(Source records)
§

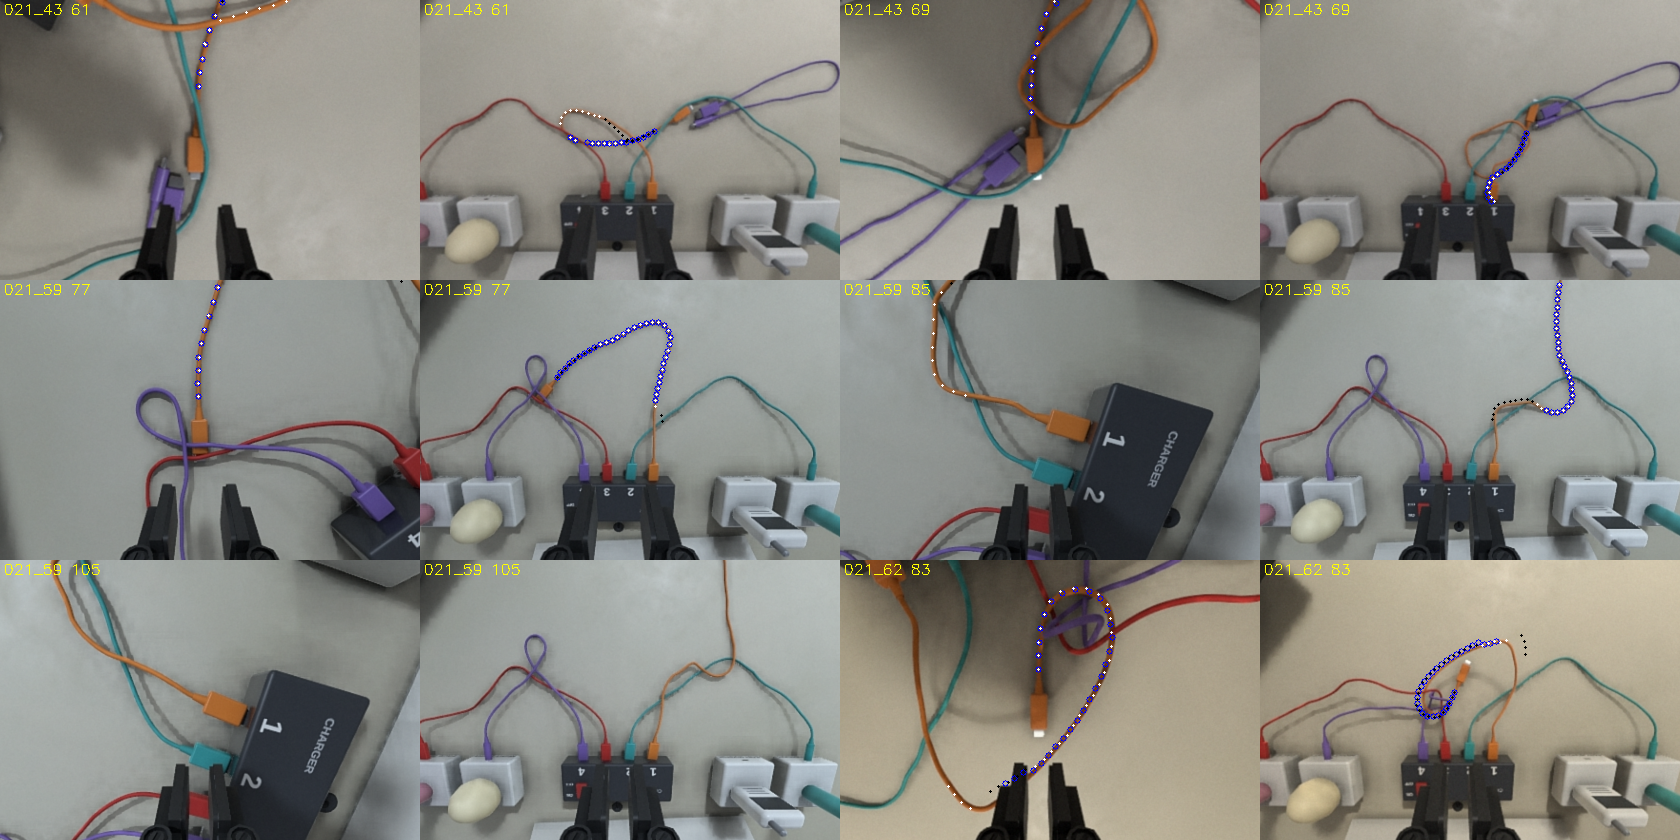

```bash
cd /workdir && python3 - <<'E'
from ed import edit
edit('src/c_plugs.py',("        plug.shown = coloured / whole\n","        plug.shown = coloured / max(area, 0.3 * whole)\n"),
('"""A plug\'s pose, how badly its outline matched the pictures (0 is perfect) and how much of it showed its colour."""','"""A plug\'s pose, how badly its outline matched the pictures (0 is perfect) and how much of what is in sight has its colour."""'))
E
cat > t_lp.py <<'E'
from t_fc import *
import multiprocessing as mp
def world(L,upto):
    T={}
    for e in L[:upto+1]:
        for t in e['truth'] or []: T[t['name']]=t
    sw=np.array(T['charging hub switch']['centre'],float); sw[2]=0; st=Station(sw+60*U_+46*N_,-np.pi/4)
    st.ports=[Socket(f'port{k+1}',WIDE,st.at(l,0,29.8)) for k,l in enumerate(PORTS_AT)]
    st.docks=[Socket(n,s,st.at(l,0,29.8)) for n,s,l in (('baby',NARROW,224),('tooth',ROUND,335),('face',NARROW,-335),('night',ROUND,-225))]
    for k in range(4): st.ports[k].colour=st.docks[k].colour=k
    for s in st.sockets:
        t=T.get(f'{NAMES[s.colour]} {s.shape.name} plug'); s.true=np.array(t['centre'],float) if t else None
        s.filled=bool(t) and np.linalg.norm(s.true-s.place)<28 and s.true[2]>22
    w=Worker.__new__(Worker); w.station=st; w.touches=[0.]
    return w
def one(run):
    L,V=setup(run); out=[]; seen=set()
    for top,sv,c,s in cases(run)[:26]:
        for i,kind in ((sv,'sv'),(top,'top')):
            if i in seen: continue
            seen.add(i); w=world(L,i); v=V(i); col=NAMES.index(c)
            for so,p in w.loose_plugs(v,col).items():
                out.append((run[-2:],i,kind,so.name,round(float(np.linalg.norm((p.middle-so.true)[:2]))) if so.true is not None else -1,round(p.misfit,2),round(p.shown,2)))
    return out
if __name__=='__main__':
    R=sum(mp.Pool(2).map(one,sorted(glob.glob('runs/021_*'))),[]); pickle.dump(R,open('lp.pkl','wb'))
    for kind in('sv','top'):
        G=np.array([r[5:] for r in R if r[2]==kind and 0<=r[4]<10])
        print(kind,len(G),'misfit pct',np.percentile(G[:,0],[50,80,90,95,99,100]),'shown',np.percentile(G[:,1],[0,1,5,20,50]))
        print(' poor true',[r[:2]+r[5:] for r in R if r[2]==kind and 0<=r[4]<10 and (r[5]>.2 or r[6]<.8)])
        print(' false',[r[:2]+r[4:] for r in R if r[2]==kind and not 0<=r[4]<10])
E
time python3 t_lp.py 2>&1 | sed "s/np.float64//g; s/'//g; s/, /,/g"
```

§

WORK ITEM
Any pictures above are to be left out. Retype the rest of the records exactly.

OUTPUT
```bash
cd /workdir && python3 - <<'E'
from ed import edit
edit('src/c_plugs.py',("        plug.shown = coloured / whole\n","        plug.shown = coloured / max(area, 0.3 * whole)\n"),
('"""A plug\'s pose, how badly its outline matched the pictures (0 is perfect) and how much of it showed its colour."""','"""A plug\'s pose, how badly its outline matched the pictures (0 is perfect) and how much of what is in sight has its colour."""'))
E
cat > t_lp.py <<'E'
from t_fc import *
import multiprocessing as mp
def world(L,upto):
    T={}
    for e in L[:upto+1]:
        for t in e['truth'] or []: T[t['name']]=t
    sw=np.array(T['charging hub switch']['centre'],float); sw[2]=0; st=Station(sw+60*U_+46*N_,-np.pi/4)
    st.ports=[Socket(f'port{k+1}',WIDE,st.at(l,0,29.8)) for k,l in enumerate(PORTS_AT)]
    st.docks=[Socket(n,s,st.at(l,0,29.8)) for n,s,l in (('baby',NARROW,224),('tooth',ROUND,335),('face',NARROW,-335),('night',ROUND,-225))]
    for k in range(4): st.ports[k].colour=st.docks[k].colour=k
    for s in st.sockets:
        t=T.get(f'{NAMES[s.colour]} {s.shape.name} plug'); s.true=np.array(t['centre'],float) if t else None
        s.filled=bool(t) and np.linalg.norm(s.true-s.place)<28 and s.true[2]>22
    w=Worker.__new__(Worker); w.station=st; w.touches=[0.]
    return w
def one(run):
    L,V=setup(run); out=[]; seen=set()
    for top,sv,c,s in cases(run)[:26]:
        for i,kind in ((sv,'sv'),(top,'top')):
            if i in seen: continue
            seen.add(i); w=world(L,i); v=V(i); col=NAMES.index(c)
            for so,p in w.loose_plugs(v,col).items():
                out.append((run[-2:],i,kind,so.name,round(float(np.linalg.norm((p.middle-so.true)[:2]))) if so.true is not None else -1,round(p.misfit,2),round(p.shown,2)))
    return out
if __name__=='__main__':
    R=sum(mp.Pool(2).map(one,sorted(glob.glob('runs/021_*'))),[]); pickle.dump(R,open('lp.pkl','wb'))
    for kind in('sv','top'):
        G=np.array([r[5:] for r in R if r[2]==kind and 0<=r[4]<10])
        print(kind,len(G),'misfit pct',np.percentile(G[:,0],[50,80,90,95,99,100]),'shown',np.percentile(G[:,1],[0,1,5,20,50]))
        print(' poor true',[r[:2]+r[5:] for r in R if r[2]==kind and 0<=r[4]<10 and (r[5]>.2 or r[6]<.8)])
        print(' false',[r[:2]+r[4:] for r in R if r[2]==kind and not 0<=r[4]<10])
E
time python3 t_lp.py 2>&1 | sed "s/np.float64//g; s/'//g; s/, /,/g"
```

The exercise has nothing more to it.